The grieving father of Bree'Anna Guzman took to the podium fighting back tears as he thanked the LAPD for catching his daughter's killer.

"I'd like to thank the LAPD for all the efforts they did to catch this monster and get him off the street." said Richard Guzman.

"Justice will be served...and that's all I've been searching for for the past five six years." Said Darlene Duran, Bree'Anna's Mother. 

Mayor Eric Garcetti hailed the detective work that led to the arrest, calling the victims "two innocent women who had their whole lives ahead of them." He said the families and friends of the victims "are finally within reach of some of the justice that they and this city deserve."

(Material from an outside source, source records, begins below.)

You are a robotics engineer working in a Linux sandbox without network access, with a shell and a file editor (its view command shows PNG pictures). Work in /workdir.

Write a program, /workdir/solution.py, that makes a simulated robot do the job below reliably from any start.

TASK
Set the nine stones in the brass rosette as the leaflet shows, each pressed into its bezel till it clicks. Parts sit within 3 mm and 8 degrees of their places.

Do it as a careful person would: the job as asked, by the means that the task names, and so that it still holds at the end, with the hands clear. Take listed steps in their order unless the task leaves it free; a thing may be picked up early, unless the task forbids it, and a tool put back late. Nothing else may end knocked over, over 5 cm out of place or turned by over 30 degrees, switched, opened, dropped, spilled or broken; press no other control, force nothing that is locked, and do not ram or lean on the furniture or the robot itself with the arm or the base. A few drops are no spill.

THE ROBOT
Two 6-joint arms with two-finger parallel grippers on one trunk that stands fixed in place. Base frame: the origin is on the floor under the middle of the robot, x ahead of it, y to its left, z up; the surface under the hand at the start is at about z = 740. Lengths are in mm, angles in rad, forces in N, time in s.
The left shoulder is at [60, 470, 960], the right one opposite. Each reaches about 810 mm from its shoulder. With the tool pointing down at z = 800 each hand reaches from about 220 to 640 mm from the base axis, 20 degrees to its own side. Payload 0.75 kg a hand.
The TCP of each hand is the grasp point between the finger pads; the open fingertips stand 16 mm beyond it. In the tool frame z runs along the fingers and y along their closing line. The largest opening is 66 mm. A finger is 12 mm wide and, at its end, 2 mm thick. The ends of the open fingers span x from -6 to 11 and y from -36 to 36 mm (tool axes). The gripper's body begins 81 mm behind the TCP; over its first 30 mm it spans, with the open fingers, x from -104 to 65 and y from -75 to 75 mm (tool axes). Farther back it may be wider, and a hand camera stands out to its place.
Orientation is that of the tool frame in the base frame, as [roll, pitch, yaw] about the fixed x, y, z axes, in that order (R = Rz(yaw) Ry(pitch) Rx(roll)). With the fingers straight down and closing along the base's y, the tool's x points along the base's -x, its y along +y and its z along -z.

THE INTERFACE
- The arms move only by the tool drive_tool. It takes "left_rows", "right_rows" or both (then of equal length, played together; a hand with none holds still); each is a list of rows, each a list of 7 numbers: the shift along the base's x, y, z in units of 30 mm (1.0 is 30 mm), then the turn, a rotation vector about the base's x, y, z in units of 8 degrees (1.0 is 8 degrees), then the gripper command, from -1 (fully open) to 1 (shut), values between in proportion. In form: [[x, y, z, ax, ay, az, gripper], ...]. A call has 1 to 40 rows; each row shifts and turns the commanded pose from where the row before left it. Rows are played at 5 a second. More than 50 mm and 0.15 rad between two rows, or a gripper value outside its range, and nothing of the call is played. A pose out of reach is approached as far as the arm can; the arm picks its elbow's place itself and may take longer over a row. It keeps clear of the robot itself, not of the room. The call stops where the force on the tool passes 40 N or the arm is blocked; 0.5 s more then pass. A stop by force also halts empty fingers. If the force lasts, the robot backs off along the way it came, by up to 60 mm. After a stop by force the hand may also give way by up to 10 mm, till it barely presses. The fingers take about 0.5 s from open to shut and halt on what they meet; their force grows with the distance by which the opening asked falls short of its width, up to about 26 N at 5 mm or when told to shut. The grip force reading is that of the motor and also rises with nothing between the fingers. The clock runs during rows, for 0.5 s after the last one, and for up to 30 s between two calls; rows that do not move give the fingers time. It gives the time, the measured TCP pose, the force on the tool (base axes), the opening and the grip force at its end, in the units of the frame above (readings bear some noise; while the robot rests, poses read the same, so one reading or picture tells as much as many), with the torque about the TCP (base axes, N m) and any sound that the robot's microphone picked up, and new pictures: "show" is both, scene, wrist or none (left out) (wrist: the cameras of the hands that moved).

According to Beck, the case marks only the second time police have relied on a familial DNA search, which can narrow the search for a suspect to a particular family and point detectives to suspects whose DNA is not yet in a
database. Beck noted that Borjas' DNA was not in any existing database prior to his arrest.

The only other case in which the LAPD used familial DNA was the Grim Sleeper serial-killer case, in which detectives used a discarded pizza crust to collect DNA linking the killings to Lonnie David Franklin Jr., who was
convicted and sentenced to death in 2016.